FuzzyPuffling · 25/03/2025 18:21

Hello!
I've been a bit awol with life stuff but apart from being tired, it's settling.
Hello quokkas, capybara, gerbils, red panda, goats, Spartipus, Colin, seagulls...
And of course all animal and human incarnations of Bluestockingers.

The Bluestocking - where Spring has sprung and the grass is riz.
Magpiecomplex · 25/03/2025 18:23

👋🏻👋🏻 Fuzzy!

lcakethereforeIam · 25/03/2025 18:47

Somebody left a mahoosive bar of chocolate leaning against the front of the pub.
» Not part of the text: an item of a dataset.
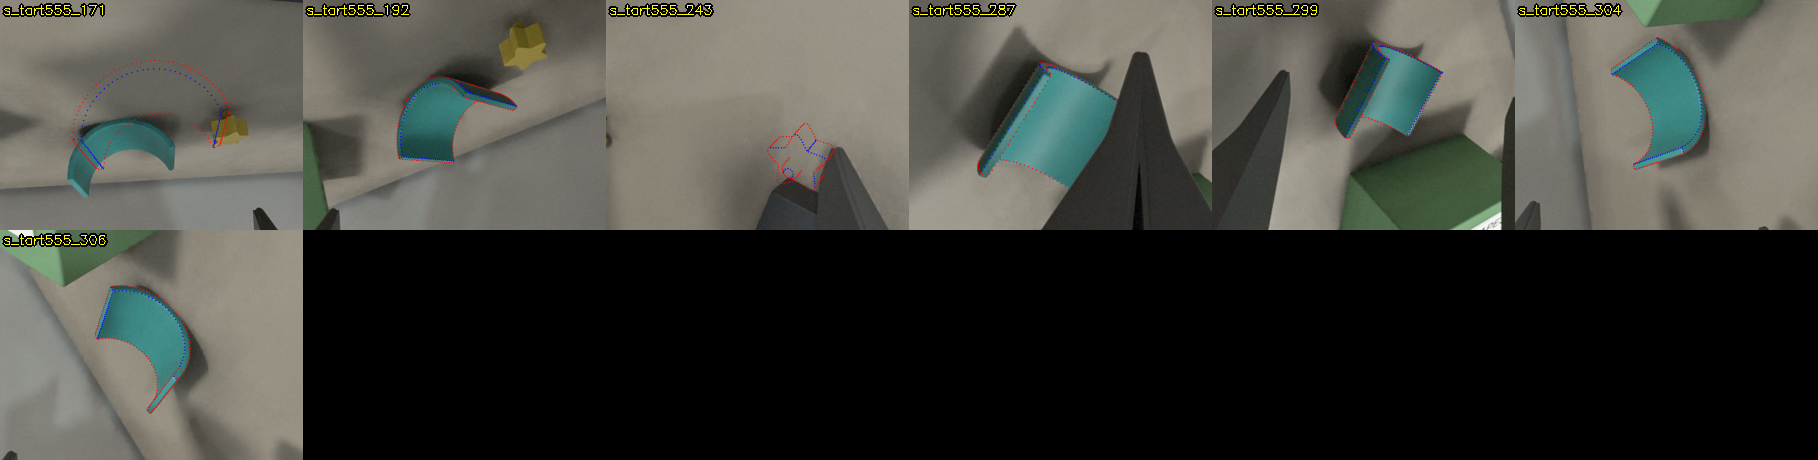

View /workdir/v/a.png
I had the choice of gnawing through it to get in or, the sensible option, use a different door.

Anyway...I think I need a lie down...and a flannel.

DeanElderberry · 25/03/2025 18:50

Fuzzers! You missed the St Patrick's day parade, you would have been wonderful, you could have represented puffinkind.

MarieDeGournay · 25/03/2025 18:53

Hello Fuzz! Nice to see you.

We recently discovered that a ginormous bar of chocolate placed in front of the door keeps all the difficult aspects of life out, so come on in and leave life's difficulties behind the big bar of chocol.... oh CakeI you've just eaten through it, haven't you...🙄
😄

ErrolTheDragon · 25/03/2025 19:01

Many of the best cakes are liberally coated in chocolate, tbf.